Peter Neutze

Personal information
- Full name: Peter Stephen Neutze
- Born: 5 September 1963 (age 62) Auckland, New Zealand
- Batting: Right-handed
- Bowling: Right arm leg break

Domestic team information
- 1984/85: Otago
- 1987/88–1988/89: Auckland
- 1989/90: Northern Districts

Career statistics
| Competition | First-class | List A |
| Matches | 15 | 6 |
| Runs scored | 107 | 11 |
| Batting average | 8.91 | 5.50 |
| 100s/50s | 0/0 | 0/0 |
| Top score | 40 | 10 |
| Balls bowled | 2,775 | 72 |
| Wickets | 30 | 0 |
| Bowling average | 44.53 | – |
| 5 wickets in innings | 1 | – |
| 10 wickets in match | 0 | – |
| Best bowling | 5/109 | – |
| Catches/stumpings | 5/– | 0/– |
- Source: Cricinfo, 26 February 2010

= Peter Neutze =

New Zealand cricketer (born 1963)

Peter Stephen Neutze (born 5 September 1963) is a New Zealand former cricketer. He played 15 first-class cricket and six List A matches for Otago, Auckland, and Northern Districts between the 1984–85 and 1989–90 seasons.

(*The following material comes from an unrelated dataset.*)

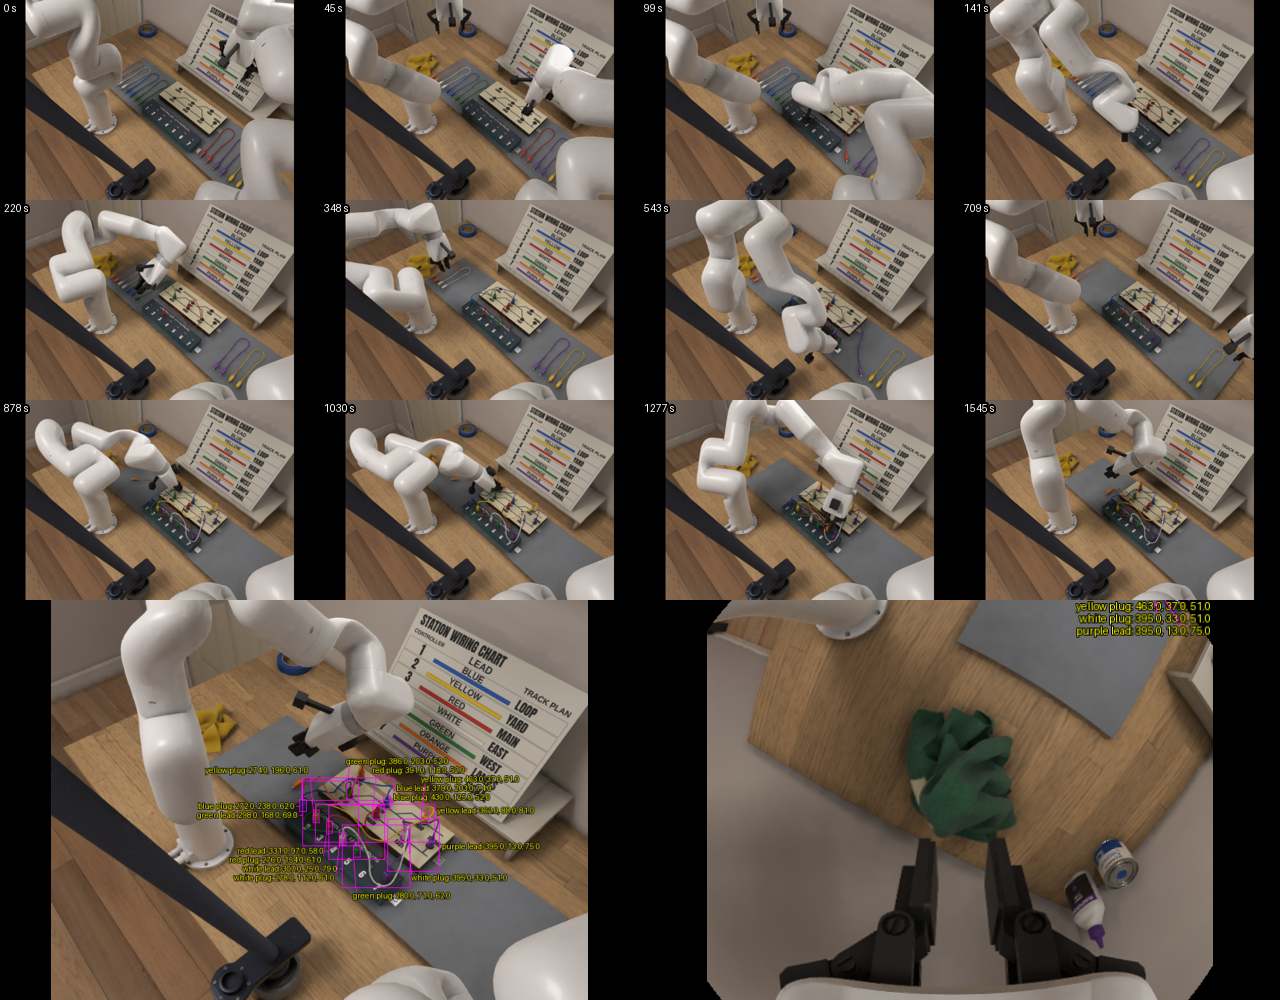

Neutze was born at Auckland in 1963. He played as a right-arm leg-spin bowler. His best innings figures came in his debut match when he took 5 for 109 for Otago against Central Districts in January 1985. His best match figures came four years later for Auckland, when he took seven wickets – 4 for 41 and 3 for 71 – against Central Districts in February 1989. A tail-end batsman, in his last first-class match in February 1990 he scored 40 for Northern Districts, adding 85 for the ninth wicket in 53 minutes with Brendon Bracewell against Otago.

Professionally Neutze worked as a lawyer until he was indefinitely suspended in 2006 after a series of complaints made against him.